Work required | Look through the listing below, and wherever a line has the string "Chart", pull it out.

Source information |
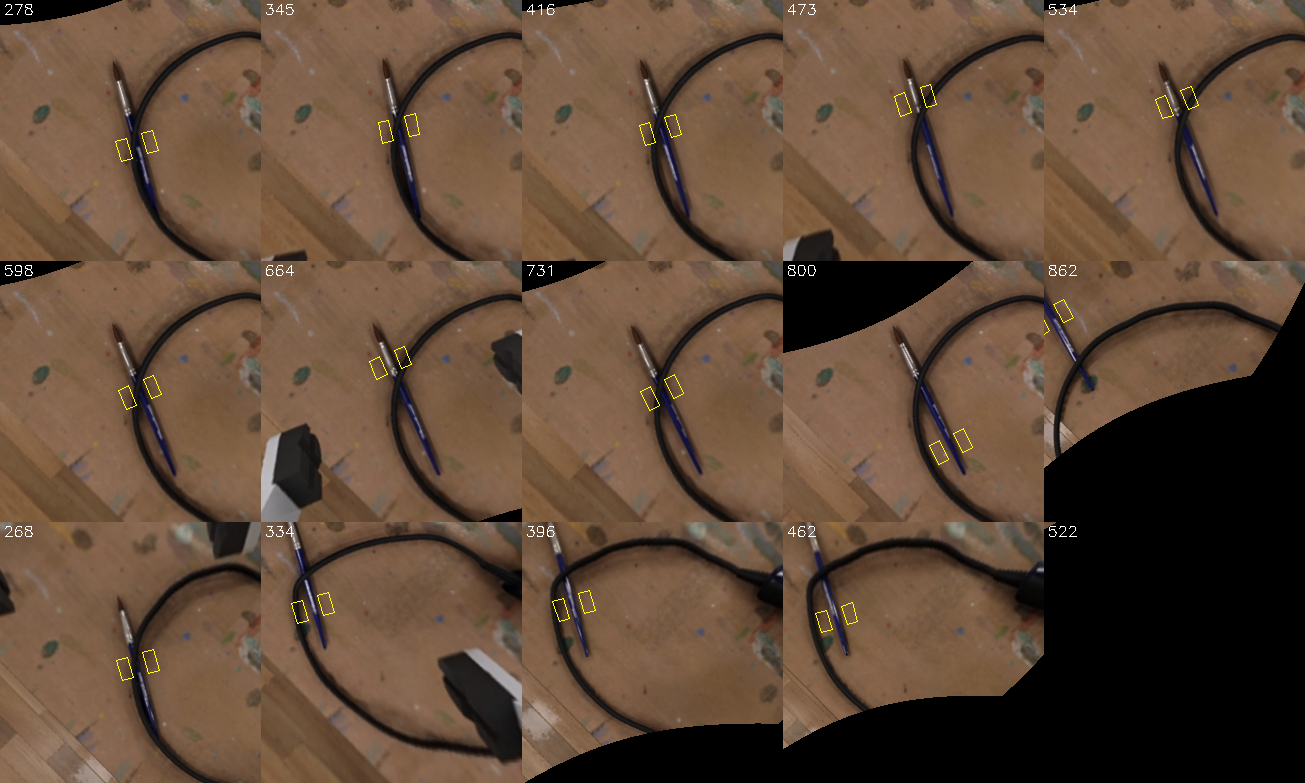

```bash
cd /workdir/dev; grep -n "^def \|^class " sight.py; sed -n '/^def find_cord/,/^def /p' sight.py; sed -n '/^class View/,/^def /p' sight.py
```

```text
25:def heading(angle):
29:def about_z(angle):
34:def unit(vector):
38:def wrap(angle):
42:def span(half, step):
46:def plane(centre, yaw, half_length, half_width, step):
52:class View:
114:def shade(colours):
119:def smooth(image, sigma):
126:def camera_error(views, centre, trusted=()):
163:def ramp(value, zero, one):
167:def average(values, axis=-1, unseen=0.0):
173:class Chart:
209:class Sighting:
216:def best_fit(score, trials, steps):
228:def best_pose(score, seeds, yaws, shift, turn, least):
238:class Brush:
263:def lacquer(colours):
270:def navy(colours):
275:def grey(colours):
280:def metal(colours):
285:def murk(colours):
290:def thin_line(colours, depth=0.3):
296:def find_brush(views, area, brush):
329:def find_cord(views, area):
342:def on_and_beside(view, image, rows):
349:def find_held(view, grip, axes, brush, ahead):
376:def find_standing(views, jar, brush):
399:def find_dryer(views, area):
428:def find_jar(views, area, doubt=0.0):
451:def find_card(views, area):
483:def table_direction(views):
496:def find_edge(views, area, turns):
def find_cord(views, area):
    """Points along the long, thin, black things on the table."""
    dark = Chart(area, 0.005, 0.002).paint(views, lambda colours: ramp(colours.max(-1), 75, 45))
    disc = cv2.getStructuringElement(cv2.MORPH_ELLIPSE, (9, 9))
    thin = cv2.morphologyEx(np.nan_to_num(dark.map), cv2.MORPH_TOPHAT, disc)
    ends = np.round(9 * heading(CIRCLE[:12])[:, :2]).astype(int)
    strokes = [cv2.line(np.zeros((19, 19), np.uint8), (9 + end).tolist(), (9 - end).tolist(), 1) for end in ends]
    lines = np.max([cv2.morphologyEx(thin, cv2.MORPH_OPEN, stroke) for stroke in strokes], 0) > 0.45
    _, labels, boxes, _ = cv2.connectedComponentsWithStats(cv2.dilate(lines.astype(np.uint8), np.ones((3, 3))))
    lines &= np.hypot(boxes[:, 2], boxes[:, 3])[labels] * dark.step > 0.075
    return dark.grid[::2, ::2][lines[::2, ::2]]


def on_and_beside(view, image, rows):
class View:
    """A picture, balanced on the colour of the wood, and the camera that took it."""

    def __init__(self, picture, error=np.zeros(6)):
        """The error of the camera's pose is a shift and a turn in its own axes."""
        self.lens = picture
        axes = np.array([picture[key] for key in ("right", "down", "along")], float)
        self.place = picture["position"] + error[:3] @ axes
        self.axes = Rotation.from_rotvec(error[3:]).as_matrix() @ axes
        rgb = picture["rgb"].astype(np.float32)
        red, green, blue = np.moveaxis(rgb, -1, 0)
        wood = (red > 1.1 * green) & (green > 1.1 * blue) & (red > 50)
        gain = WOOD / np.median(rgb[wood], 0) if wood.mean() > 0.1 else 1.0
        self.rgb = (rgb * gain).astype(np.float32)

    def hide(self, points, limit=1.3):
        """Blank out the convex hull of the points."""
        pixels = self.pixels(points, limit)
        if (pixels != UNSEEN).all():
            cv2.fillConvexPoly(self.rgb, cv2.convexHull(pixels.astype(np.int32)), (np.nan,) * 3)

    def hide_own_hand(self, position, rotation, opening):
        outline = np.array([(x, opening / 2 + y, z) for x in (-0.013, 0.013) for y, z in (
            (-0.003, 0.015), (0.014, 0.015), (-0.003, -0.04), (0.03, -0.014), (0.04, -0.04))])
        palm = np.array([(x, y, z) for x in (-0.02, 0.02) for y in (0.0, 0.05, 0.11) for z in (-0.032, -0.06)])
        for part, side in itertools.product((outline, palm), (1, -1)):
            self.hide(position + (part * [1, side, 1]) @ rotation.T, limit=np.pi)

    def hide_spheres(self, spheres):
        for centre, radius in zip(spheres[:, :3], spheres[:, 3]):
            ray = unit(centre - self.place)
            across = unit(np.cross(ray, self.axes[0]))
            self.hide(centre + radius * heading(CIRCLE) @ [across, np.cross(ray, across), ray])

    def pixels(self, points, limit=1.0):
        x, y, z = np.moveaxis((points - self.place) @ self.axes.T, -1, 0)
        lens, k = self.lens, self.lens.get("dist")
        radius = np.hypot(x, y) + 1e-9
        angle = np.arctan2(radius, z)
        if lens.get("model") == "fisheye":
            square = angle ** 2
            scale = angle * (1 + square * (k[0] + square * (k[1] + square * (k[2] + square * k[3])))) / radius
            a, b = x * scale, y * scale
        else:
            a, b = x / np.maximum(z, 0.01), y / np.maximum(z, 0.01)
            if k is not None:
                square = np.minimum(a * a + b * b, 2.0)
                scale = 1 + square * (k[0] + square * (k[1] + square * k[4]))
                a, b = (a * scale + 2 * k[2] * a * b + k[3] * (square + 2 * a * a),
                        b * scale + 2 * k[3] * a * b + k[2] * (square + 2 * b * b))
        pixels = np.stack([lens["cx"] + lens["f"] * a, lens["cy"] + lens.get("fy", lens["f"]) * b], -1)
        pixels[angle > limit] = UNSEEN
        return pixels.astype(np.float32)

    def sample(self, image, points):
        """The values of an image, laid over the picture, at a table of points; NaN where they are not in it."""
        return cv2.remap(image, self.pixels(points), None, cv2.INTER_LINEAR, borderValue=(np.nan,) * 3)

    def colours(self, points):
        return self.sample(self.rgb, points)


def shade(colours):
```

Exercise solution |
173:class Chart:
    dark = Chart(area, 0.005, 0.002).paint(views, lambda colours: ramp(colours.max(-1), 75, 45))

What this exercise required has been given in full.